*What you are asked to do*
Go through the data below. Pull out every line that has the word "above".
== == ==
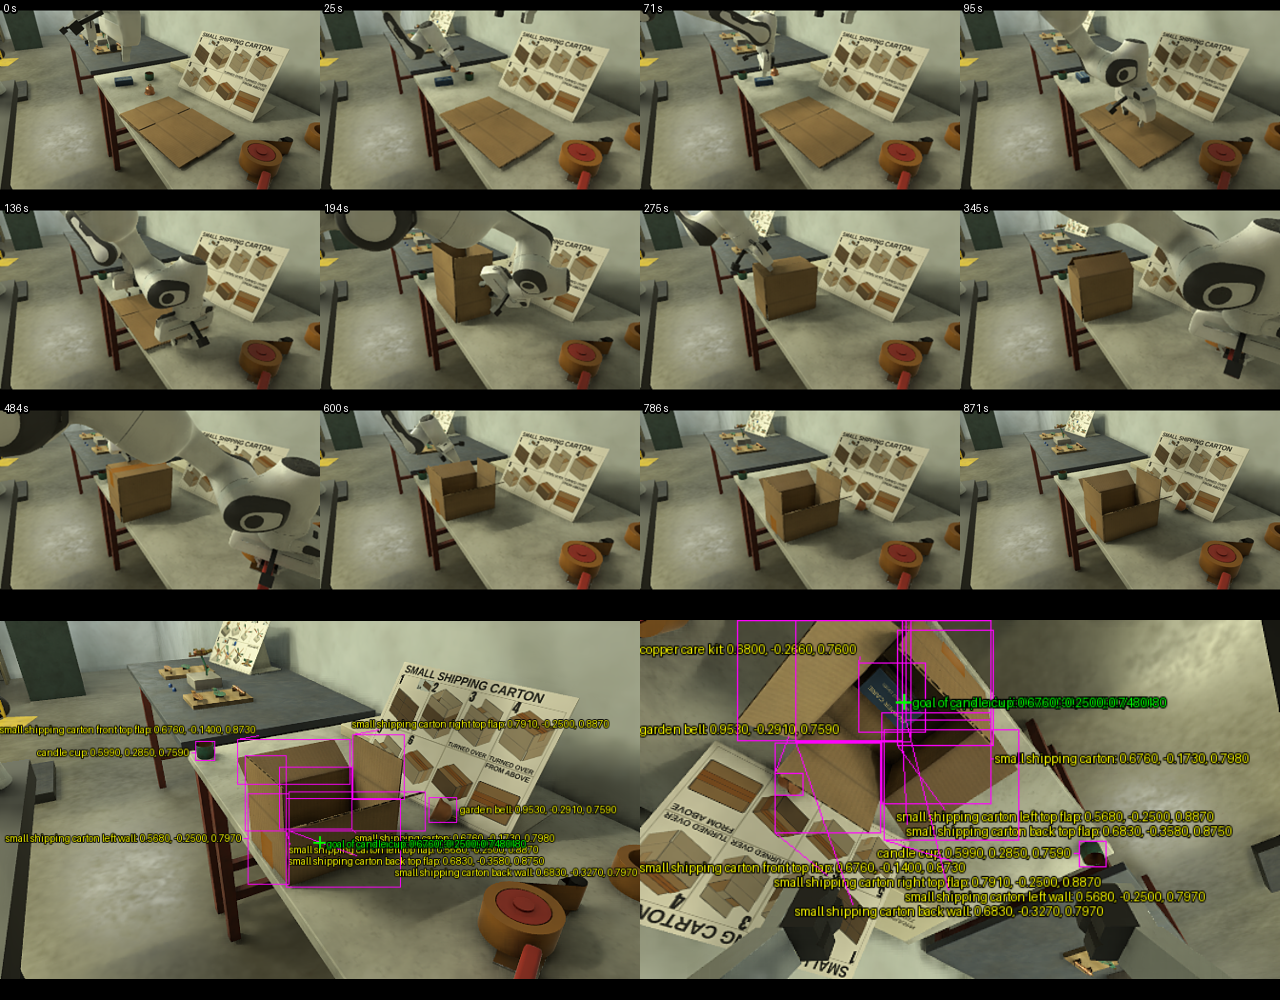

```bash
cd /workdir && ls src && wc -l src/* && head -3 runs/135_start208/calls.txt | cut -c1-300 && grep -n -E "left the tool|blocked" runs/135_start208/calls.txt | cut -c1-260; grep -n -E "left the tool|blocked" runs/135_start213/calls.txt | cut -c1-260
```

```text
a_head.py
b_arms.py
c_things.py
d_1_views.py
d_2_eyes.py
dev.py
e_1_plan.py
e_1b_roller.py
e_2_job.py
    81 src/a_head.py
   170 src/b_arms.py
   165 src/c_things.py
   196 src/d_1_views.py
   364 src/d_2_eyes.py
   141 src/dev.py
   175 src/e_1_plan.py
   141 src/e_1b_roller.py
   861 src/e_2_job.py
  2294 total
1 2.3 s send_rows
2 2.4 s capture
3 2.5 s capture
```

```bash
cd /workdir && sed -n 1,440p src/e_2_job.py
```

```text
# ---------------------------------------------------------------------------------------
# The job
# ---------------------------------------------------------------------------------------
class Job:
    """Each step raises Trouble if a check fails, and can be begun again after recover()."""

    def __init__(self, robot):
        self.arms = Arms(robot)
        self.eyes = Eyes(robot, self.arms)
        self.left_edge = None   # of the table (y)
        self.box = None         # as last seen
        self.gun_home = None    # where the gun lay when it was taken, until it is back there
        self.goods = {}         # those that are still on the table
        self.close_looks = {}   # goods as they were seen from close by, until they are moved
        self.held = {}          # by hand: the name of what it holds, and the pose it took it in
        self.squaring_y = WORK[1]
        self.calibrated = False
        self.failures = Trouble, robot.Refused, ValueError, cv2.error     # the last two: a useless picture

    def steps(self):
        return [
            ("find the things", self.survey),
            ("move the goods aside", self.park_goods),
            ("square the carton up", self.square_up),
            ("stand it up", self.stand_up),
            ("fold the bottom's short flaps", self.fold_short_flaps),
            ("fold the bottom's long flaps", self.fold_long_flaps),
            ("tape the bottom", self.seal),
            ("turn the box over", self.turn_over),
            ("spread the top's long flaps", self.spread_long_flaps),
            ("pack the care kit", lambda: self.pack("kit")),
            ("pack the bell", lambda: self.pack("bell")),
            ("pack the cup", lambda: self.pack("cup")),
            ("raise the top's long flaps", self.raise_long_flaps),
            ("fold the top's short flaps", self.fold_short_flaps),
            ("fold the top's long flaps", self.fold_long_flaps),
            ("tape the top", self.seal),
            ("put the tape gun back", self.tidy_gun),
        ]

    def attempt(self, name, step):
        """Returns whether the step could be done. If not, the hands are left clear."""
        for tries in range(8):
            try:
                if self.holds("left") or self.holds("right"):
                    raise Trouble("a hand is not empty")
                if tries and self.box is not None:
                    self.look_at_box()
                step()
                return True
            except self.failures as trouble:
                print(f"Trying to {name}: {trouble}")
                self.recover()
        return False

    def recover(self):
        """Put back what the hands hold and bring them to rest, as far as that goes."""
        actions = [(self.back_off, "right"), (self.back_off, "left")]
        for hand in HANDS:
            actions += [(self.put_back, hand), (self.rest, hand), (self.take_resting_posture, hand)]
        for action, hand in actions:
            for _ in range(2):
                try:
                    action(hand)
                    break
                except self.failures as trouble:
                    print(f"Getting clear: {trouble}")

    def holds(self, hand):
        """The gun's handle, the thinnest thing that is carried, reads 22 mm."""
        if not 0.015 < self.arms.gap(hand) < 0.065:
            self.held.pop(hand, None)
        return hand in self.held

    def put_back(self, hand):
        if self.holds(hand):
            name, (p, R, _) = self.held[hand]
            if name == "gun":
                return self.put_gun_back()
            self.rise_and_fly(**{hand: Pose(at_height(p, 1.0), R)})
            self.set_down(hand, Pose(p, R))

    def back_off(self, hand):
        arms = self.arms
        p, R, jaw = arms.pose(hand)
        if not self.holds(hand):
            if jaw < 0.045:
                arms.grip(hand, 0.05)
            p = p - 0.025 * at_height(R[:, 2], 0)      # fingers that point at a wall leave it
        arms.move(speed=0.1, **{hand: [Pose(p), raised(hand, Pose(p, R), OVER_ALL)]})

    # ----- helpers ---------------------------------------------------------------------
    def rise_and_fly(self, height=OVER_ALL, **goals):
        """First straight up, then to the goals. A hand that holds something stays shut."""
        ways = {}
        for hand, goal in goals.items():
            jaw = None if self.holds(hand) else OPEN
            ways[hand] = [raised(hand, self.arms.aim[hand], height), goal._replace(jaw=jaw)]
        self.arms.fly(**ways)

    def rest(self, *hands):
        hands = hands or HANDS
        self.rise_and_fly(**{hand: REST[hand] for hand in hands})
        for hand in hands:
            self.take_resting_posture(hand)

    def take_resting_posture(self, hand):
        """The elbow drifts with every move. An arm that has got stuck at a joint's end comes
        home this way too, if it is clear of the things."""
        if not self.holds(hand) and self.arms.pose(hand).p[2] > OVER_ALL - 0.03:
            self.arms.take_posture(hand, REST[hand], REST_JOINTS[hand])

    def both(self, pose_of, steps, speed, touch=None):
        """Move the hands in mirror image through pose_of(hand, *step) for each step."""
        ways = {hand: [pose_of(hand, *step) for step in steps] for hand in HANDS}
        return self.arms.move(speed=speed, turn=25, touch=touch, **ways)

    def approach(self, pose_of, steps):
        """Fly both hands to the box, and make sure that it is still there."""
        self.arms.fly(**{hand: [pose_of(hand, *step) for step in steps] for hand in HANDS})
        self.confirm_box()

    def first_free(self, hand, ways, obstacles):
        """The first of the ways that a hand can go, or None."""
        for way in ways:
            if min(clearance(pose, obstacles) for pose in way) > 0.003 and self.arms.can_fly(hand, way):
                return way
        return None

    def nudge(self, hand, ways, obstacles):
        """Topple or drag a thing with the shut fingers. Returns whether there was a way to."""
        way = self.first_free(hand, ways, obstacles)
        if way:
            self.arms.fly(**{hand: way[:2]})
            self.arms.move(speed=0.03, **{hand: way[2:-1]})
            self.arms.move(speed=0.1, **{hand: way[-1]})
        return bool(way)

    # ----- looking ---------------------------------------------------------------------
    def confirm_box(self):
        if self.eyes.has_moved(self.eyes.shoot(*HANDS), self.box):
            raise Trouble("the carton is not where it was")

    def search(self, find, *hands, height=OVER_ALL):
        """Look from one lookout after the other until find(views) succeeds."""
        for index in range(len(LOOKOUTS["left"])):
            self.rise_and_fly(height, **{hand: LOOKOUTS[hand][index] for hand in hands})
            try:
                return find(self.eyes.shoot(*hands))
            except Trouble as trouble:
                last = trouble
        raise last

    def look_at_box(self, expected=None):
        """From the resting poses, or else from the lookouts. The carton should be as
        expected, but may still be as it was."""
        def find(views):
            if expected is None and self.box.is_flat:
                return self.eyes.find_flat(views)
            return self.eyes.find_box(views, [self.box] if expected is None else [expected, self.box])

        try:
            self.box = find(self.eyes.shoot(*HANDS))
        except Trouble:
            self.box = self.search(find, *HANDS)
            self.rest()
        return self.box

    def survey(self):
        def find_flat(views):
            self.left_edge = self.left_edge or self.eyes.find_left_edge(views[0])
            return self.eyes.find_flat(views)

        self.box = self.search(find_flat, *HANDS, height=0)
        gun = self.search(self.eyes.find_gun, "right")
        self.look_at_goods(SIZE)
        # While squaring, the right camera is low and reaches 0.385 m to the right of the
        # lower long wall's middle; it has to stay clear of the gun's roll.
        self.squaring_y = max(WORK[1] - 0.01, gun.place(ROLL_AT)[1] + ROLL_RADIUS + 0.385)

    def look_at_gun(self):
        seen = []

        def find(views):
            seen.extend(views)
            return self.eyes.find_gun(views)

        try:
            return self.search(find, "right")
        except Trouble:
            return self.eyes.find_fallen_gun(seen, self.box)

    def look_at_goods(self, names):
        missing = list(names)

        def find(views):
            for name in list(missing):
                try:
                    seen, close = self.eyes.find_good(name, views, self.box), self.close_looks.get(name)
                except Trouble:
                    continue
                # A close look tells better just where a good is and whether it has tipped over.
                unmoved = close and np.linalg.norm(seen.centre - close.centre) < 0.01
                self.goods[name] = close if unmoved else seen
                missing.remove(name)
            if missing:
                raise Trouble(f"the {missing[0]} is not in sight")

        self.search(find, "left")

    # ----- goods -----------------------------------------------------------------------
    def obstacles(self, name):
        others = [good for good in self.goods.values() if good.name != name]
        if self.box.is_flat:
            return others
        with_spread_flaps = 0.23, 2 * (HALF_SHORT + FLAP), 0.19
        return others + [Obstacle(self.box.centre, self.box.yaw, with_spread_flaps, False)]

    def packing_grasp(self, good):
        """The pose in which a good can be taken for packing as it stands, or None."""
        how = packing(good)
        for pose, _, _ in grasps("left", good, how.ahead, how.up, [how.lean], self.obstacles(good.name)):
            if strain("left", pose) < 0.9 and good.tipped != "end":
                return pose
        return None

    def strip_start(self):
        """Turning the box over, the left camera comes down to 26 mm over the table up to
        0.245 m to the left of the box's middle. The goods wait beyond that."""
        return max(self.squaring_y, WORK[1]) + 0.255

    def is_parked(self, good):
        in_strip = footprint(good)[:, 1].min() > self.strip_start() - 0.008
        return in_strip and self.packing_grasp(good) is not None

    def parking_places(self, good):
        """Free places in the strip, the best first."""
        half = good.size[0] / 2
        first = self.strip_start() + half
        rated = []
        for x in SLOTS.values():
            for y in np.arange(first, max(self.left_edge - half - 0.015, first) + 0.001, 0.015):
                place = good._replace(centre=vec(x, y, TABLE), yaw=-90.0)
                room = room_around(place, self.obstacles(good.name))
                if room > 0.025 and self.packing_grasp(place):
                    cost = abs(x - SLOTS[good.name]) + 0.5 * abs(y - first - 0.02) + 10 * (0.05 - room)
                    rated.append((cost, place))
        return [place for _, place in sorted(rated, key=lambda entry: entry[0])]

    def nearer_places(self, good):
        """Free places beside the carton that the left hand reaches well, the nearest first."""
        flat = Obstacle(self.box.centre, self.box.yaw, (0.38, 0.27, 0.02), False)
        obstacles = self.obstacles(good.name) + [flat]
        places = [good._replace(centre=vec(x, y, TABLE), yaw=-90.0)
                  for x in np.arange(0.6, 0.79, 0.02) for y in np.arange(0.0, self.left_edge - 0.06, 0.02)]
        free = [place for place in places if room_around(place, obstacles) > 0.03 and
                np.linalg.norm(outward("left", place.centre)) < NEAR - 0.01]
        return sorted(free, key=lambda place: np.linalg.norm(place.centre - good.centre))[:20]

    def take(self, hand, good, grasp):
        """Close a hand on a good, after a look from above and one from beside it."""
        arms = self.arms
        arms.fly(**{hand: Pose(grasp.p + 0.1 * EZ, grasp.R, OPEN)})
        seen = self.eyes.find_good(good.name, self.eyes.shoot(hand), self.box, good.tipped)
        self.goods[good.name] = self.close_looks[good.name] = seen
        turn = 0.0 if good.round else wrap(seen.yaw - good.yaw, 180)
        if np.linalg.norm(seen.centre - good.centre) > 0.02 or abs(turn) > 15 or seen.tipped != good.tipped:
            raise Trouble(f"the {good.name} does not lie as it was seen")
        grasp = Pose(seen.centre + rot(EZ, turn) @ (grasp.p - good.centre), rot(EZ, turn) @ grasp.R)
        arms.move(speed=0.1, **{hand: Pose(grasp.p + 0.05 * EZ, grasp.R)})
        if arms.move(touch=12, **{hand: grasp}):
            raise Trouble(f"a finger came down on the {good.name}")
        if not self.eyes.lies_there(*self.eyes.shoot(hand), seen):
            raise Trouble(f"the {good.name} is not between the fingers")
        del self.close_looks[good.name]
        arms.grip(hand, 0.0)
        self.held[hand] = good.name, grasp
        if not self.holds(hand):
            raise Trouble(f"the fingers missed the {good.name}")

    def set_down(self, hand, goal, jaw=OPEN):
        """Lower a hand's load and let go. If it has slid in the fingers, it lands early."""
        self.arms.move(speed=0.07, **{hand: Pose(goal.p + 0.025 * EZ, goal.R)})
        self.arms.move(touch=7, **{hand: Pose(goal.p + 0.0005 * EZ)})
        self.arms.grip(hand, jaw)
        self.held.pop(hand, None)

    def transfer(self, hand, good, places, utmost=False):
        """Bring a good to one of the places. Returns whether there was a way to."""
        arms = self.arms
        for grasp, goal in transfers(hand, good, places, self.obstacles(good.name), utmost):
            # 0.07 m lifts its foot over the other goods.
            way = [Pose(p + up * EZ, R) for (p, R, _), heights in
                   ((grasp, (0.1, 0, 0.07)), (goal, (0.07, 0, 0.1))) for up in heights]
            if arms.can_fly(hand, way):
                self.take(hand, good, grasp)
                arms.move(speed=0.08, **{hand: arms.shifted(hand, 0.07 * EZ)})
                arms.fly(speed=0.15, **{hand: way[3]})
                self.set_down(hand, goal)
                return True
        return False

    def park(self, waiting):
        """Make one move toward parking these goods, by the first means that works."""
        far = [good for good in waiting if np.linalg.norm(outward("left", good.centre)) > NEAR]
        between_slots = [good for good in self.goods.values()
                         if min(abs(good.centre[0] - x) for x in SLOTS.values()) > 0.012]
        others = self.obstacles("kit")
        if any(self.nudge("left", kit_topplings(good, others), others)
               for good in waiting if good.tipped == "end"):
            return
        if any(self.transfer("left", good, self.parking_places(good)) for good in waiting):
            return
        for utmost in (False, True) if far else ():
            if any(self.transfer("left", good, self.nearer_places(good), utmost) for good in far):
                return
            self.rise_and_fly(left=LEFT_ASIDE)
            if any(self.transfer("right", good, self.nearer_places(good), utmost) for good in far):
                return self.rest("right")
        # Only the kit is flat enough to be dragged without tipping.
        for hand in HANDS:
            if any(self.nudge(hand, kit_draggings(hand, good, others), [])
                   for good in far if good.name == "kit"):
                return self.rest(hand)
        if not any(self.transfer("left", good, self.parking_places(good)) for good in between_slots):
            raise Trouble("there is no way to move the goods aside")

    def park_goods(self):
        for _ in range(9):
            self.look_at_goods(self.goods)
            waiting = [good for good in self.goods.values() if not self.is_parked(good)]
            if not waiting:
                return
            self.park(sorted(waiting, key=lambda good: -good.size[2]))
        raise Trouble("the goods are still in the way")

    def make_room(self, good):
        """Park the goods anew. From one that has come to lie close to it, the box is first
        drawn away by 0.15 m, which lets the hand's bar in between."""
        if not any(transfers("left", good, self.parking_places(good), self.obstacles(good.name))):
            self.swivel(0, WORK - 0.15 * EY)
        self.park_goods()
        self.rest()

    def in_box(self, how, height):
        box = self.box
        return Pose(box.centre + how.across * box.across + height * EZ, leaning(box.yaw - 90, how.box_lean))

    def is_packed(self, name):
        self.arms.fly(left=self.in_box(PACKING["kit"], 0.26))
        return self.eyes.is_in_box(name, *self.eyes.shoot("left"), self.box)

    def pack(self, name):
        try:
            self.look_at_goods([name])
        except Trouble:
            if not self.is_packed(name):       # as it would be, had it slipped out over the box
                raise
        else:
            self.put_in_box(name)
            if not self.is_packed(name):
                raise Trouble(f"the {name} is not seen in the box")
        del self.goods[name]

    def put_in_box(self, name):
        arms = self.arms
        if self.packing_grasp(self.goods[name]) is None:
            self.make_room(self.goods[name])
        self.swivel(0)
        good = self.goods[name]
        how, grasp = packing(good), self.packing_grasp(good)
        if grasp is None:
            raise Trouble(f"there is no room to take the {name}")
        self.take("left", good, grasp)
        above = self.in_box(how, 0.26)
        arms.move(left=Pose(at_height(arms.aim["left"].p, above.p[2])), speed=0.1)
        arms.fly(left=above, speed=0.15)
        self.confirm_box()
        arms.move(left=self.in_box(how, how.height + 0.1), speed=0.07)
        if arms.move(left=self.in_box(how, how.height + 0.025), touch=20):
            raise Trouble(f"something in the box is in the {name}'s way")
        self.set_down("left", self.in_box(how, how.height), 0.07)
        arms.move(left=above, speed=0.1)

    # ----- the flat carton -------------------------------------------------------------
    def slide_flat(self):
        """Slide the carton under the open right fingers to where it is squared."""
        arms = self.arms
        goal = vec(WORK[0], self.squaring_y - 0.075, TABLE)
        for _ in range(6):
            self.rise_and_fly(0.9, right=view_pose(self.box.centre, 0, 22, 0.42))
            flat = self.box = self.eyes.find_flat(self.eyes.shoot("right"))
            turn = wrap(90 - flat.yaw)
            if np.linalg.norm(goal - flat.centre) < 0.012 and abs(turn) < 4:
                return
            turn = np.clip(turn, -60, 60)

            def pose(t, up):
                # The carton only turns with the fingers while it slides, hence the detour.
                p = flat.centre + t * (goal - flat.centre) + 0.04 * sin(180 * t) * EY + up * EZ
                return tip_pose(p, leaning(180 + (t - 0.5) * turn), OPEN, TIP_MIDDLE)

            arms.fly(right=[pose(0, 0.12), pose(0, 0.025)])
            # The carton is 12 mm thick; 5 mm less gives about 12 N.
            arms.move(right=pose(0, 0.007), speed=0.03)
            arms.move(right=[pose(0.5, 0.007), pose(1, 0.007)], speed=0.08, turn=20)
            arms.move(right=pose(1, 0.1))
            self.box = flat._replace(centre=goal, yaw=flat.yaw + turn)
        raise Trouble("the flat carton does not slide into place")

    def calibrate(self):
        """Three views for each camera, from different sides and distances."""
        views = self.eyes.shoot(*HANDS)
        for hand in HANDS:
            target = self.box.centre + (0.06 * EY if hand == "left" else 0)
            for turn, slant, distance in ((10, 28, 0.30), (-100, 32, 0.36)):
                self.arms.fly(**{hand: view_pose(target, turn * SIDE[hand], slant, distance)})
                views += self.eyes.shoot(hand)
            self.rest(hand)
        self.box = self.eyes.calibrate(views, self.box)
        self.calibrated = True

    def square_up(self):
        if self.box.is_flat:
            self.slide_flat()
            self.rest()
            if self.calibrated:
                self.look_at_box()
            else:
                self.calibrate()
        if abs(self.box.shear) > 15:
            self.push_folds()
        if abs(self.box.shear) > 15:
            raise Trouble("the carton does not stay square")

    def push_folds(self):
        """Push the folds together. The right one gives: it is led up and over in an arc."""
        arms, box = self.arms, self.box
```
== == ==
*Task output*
        """Close a hand on a good, after a look from above and one from beside it."""
        above = self.in_box(how, 0.26)
        arms.move(left=Pose(at_height(arms.aim["left"].p, above.p[2])), speed=0.1)
        arms.fly(left=above, speed=0.15)
        arms.move(left=above, speed=0.1)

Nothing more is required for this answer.